Oct. 17, 2000 -- The Internet may seem like an unlikely place to go for spiritual guidance. It may seem untraditional and even odd — but for some, that is what makes it attractive.
Tiffany Shlain, the founder and director of The Webby Awards (www.webbyawards.com) took a closer look at a Web site focused on exploring faith for Good Morning America.
Beliefnet.com, is a unique spiritual stop on the Internet highway. It doesn’t just include information about organized religion. It explores all kinds of beliefs and it provides a forum for people looking for support of a spiritual kind.
The site launched in January 2000. It’s nondenominational and it offers sections on Buddhism, Christianity, Judaism, Hinduism and Islam. It also provides prayer articles, guided meditations and some columns by popular religious leaders from different experts in religion.
On its site, Beliefnet.com states that it is a “multi-faith e-community designed for the multi-faith global community. A community where nobody’s opinion is wrong, some just happen to be polar opposites.”
The site offers discussion groups in which users can post questions they would like answered. The questions vary — they might be about interfaith marriages or about the meaning behind a baptism. Beliefnet.com also hosts prayer circles where users can request prayers from the Beliefnet community on behalf of a person, group or cause. Users can start their own or join an existing group.

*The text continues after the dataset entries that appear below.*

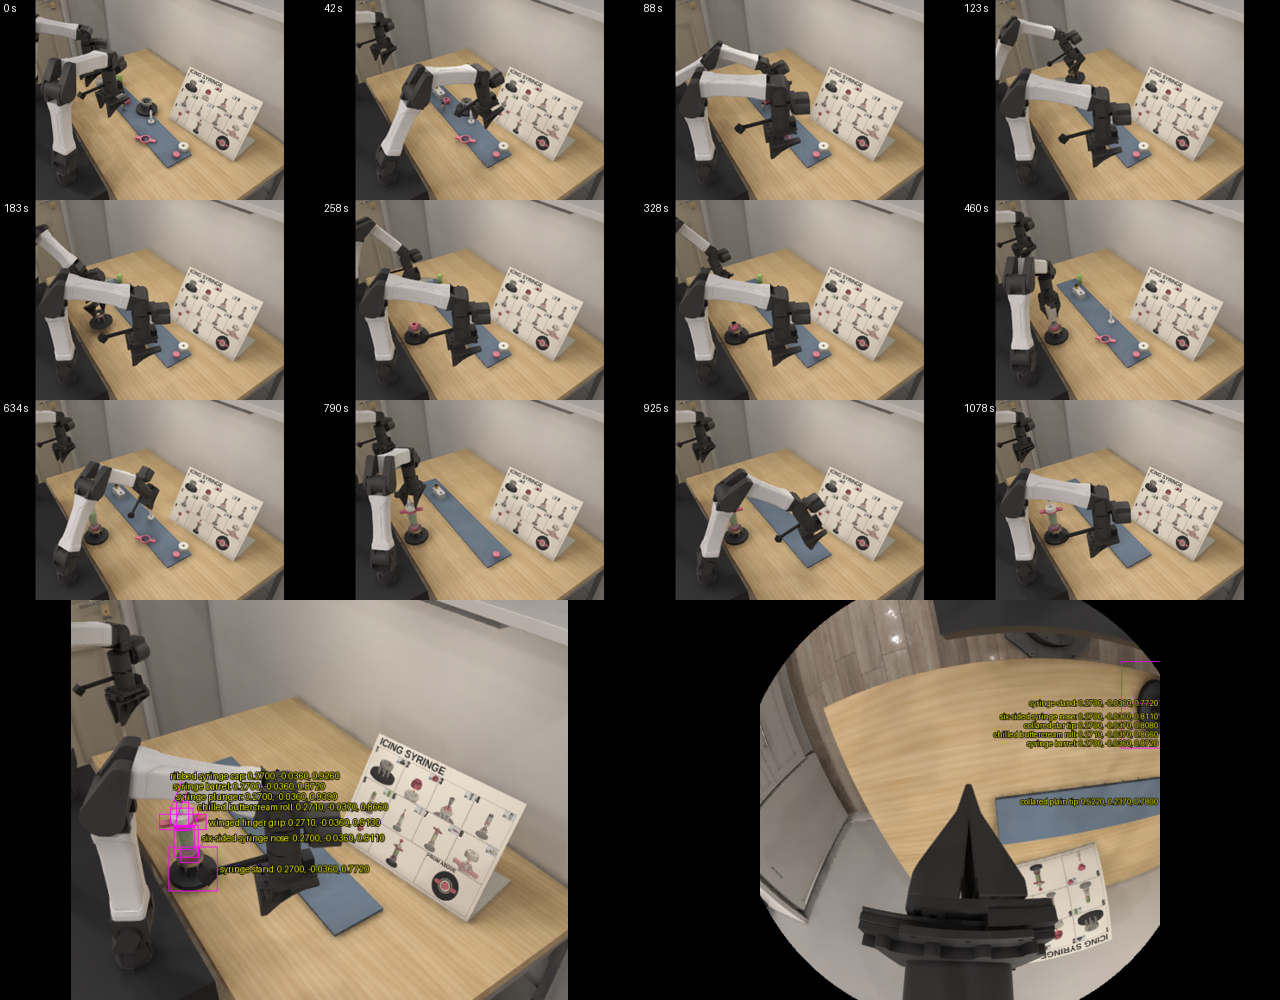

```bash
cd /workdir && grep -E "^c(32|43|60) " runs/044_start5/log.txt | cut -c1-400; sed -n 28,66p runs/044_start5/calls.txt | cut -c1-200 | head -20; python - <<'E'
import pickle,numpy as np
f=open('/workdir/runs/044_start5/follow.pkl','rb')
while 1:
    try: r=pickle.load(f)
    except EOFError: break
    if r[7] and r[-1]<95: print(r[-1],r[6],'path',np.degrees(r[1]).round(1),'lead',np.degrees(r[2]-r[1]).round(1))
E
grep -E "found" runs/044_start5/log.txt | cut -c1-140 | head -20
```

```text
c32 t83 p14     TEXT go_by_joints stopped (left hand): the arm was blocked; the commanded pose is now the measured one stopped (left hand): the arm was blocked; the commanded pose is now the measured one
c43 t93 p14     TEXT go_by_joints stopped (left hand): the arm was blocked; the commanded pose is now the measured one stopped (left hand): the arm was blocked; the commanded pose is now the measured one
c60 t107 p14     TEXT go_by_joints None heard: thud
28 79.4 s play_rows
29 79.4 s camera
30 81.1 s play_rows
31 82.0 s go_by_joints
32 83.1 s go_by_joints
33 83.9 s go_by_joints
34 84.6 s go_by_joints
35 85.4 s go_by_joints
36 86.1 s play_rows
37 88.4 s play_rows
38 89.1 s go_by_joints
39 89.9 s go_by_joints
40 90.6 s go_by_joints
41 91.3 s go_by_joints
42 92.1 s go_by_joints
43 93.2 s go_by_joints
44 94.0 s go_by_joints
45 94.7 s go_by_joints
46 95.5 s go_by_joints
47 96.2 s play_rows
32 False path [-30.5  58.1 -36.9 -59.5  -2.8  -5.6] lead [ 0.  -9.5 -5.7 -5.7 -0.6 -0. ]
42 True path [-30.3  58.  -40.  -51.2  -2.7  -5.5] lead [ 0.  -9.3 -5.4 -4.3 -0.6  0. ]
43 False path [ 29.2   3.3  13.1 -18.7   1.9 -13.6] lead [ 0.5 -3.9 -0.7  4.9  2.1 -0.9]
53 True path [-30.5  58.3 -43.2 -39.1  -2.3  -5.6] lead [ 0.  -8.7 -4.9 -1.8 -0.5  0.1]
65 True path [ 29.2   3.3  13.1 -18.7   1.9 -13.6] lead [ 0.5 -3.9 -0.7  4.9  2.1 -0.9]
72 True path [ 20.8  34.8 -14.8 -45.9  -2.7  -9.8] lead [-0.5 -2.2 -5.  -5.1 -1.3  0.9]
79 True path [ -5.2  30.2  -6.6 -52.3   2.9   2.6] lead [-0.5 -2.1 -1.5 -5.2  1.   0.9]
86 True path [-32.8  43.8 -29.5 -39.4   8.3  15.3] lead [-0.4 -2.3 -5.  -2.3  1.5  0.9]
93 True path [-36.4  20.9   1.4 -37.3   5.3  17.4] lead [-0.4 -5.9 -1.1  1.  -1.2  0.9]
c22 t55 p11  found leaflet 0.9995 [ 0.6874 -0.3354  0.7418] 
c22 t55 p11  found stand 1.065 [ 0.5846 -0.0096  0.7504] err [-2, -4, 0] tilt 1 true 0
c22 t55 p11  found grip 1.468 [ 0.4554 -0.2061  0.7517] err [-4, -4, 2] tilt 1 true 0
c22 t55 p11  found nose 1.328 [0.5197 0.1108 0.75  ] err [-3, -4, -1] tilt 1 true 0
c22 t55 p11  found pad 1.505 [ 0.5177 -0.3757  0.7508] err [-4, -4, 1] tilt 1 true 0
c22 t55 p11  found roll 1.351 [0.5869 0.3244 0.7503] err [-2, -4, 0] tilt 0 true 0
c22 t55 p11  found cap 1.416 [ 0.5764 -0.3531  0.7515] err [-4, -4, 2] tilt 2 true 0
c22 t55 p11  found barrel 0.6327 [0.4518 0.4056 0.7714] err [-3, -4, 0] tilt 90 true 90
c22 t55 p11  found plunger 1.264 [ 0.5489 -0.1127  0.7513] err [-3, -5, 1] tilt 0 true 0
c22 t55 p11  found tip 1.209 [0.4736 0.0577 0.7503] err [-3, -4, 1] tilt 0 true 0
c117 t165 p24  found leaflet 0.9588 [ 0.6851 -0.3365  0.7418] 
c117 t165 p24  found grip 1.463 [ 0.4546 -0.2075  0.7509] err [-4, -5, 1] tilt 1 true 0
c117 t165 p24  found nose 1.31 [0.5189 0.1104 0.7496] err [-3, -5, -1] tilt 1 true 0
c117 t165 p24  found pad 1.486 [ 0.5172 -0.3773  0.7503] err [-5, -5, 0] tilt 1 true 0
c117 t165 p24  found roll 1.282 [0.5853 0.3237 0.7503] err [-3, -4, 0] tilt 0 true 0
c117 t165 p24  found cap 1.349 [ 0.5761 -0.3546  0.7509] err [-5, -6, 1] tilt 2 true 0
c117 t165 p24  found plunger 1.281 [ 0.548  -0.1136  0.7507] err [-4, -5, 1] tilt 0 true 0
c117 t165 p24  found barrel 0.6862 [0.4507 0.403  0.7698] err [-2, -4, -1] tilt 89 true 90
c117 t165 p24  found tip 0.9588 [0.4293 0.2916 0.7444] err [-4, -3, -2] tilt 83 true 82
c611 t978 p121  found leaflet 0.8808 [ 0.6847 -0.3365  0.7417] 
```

Each section contains not only news headlines pertaining to the religion, but articles, community bulletin boards and interactive features that are geared to people that may be just learning about the religion and also to devout followers. The Web site is for profit and it gets revenues from e-commerce — religious articles, books, music, travel packages and ad sales too. You can also visit the Buddhism section. You’ll see a few areas dedicated to the Dalai Lama, one that dispenses “Daily Wisdom,” offering a new quote from the Dalai Lama each day.
The Christianity section offers great articles and links to many other resources and areas in which to discuss important topics. One feature that’s helpful is in the directory to houses of worship anywhere in the United States. If you are traveling you can simply type the location and select a denomination.
There’s a section on angels too. It doesn’t necessarily focus on the Judeo-Christian concept of angels, but it takes the meaning more liberally, to include the really helpful or powerful people that sometimes seem to act as guides.
The site also provides users with an entire section on the subject of death and dying. Online memorials can be built and Tiffany actually created one on the site for her grandmother. It’s a space where friends and family members can post stories and photos about their loved one from anywhere around the world.
To use the site, go to www.beliefnet.com. First, you’ll want to register. Registering allows you to create a personal spiritual profile by answering a few questions about what types of things you believe in.